SOX Semiconductor Index Daily Chart Fibonacci Retracements Two Leg Bear Flag Gaps

The SOX is key to any economic recovery, after all, chips go into nearly everything nowadays. Lots going on technically. SOX took a four day stumble losing 4.5% as April began, but rebounded two days ago to now make up that entire selling event and now test the 50 MA at 445. The 447 gap would like to be filled as well. The two-leg bear flag shown with the blue lines would remain in play as long as 450 was not exceeded. If the bear flag pattern proceeds and the second leg down starts from 450, the target is 385. Above 450 and the bear flag pattern would be negated.

Interestingly, 449-450 is strong horizontal resistance and also the 62% Fibonacci retracement of the late February to mid March sell off. Thus, this 445-450 range is critical and will result in either a topping area, or price would break thru to the upside towards 465. The indicators are all weaker on this price move now except for RSI which is agreeable to a little more upside, so this should manifest as a testing of this critical 445-450 area.

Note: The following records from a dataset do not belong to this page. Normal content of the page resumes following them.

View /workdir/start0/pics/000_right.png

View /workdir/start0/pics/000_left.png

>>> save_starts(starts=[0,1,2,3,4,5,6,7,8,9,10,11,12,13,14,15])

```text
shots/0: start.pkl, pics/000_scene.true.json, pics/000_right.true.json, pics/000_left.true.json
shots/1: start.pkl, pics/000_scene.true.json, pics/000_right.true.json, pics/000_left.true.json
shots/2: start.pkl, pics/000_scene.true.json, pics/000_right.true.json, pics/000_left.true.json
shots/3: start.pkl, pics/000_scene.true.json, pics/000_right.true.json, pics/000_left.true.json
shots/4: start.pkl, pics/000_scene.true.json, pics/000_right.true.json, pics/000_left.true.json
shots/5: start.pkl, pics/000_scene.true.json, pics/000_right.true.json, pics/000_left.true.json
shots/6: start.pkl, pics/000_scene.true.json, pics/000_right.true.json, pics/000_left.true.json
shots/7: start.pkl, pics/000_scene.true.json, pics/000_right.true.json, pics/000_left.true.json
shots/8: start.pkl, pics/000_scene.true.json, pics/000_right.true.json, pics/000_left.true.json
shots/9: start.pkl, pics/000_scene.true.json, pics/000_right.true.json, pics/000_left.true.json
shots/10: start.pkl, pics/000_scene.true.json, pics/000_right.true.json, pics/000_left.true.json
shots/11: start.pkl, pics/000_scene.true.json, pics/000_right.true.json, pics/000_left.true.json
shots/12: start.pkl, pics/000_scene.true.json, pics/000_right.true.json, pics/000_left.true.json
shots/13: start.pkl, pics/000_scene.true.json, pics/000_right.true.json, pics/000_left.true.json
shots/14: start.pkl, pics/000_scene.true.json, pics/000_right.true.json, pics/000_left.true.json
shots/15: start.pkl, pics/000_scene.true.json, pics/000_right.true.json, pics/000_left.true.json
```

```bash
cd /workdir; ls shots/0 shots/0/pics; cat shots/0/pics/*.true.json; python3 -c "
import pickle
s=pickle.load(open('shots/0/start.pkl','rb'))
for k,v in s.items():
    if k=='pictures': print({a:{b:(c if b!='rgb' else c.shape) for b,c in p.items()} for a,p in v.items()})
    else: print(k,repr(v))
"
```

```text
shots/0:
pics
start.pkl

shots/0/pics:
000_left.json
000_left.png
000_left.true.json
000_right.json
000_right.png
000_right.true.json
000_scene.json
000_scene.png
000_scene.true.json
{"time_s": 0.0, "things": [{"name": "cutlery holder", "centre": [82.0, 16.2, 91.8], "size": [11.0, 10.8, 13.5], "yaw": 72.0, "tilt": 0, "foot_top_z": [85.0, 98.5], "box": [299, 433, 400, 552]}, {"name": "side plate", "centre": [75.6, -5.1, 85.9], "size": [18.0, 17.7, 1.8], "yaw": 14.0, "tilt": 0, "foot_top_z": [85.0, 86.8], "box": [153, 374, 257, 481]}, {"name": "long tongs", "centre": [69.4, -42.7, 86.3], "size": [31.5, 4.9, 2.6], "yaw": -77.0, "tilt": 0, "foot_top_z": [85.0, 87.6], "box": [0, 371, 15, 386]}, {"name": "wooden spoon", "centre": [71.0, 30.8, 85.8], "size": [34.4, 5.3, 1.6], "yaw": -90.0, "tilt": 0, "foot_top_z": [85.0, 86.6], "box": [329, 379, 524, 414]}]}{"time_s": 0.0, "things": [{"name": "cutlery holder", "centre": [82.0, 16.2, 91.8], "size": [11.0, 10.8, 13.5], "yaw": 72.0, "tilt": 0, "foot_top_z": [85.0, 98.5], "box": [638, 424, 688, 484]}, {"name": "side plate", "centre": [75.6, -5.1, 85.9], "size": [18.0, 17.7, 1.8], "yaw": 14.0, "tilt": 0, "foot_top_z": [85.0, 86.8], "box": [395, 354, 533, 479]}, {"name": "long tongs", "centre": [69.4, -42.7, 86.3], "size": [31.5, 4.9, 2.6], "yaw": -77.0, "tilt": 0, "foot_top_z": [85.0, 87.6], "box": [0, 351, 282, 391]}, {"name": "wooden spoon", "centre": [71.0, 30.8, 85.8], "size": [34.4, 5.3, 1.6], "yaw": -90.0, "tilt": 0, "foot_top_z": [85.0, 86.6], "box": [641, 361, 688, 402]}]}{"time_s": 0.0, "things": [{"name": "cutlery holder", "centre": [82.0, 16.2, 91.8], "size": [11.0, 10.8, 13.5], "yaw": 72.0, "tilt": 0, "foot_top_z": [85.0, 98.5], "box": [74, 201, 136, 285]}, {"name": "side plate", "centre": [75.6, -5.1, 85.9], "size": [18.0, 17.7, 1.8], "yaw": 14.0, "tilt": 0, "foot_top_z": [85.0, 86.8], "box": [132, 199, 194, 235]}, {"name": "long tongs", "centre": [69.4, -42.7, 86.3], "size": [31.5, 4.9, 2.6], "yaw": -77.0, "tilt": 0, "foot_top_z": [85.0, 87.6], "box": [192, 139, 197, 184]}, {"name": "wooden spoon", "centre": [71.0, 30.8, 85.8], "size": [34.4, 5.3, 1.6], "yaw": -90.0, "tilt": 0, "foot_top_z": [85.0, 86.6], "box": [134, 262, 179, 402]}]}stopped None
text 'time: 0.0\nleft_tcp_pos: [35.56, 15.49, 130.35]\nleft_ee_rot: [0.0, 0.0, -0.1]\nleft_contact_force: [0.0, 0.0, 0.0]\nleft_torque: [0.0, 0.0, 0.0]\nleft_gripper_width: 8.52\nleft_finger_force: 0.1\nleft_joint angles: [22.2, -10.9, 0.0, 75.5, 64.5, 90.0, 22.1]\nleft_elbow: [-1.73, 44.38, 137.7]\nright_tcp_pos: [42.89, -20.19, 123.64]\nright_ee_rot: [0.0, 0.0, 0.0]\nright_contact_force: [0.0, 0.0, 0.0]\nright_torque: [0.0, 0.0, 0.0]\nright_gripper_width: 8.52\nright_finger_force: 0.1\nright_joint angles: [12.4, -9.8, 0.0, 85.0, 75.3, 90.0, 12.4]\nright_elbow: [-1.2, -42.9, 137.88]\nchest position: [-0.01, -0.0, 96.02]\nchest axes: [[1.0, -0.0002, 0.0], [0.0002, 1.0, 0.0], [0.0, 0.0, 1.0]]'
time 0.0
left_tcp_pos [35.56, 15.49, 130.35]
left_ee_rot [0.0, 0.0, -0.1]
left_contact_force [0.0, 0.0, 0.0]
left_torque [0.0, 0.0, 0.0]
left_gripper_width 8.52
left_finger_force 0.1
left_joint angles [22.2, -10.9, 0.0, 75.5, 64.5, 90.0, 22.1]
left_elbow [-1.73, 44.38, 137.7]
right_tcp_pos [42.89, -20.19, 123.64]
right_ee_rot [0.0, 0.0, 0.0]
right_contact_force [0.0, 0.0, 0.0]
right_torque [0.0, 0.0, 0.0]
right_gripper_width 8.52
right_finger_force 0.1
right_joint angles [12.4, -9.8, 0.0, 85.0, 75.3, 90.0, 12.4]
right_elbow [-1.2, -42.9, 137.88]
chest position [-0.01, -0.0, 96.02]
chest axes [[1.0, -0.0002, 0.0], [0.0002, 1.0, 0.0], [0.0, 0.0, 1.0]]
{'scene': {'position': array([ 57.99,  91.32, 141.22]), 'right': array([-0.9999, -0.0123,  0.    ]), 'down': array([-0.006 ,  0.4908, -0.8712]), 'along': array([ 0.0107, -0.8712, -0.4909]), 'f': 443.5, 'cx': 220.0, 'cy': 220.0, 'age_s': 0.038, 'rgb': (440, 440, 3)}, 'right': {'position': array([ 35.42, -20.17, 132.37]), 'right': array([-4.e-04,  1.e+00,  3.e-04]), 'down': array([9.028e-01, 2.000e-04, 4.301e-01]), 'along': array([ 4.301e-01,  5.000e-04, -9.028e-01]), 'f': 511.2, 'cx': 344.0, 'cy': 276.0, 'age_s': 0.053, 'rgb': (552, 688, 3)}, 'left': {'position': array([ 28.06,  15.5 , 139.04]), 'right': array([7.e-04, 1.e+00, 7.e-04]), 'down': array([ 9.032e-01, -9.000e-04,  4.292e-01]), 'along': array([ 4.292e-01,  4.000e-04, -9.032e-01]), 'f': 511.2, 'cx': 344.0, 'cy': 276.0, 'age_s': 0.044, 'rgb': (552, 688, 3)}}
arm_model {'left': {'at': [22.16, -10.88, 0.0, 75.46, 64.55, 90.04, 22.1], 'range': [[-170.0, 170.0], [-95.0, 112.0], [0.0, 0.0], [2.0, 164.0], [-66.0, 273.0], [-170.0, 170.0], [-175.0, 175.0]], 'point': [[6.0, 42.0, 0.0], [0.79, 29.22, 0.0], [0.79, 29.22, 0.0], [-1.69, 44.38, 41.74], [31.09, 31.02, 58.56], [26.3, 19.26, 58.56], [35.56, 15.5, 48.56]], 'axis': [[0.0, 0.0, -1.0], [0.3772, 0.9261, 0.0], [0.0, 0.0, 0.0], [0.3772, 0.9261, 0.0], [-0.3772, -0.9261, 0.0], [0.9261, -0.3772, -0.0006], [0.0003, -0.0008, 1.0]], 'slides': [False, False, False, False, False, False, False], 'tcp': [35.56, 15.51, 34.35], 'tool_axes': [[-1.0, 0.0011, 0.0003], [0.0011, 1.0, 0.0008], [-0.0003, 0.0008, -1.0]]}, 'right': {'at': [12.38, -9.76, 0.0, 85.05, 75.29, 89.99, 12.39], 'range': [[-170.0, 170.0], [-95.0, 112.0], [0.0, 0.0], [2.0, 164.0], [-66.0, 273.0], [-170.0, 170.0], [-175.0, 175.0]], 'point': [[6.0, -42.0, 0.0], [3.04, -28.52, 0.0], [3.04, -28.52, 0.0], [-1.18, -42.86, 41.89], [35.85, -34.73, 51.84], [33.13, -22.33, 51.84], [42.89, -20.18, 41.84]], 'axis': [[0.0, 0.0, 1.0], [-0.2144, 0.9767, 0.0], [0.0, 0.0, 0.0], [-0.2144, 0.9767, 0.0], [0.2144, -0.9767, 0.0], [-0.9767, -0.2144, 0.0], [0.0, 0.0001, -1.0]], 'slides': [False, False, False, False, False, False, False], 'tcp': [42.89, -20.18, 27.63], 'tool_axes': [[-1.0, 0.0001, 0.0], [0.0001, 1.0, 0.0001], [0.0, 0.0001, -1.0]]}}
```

If 445-450 resistance holds, the bears are in business with support at 441, 434, 427, 422, 413, 410, 400 and the bear flag target of 385; if price punches up thru 450, the bulls are in business with resistance at 455, 460, key R at 465, the gap fill at 470 and the 474 prior top. This information is for educational and entertainment purposes only. Do not trade based on this information. Consult your financial advisor before making any investment decision.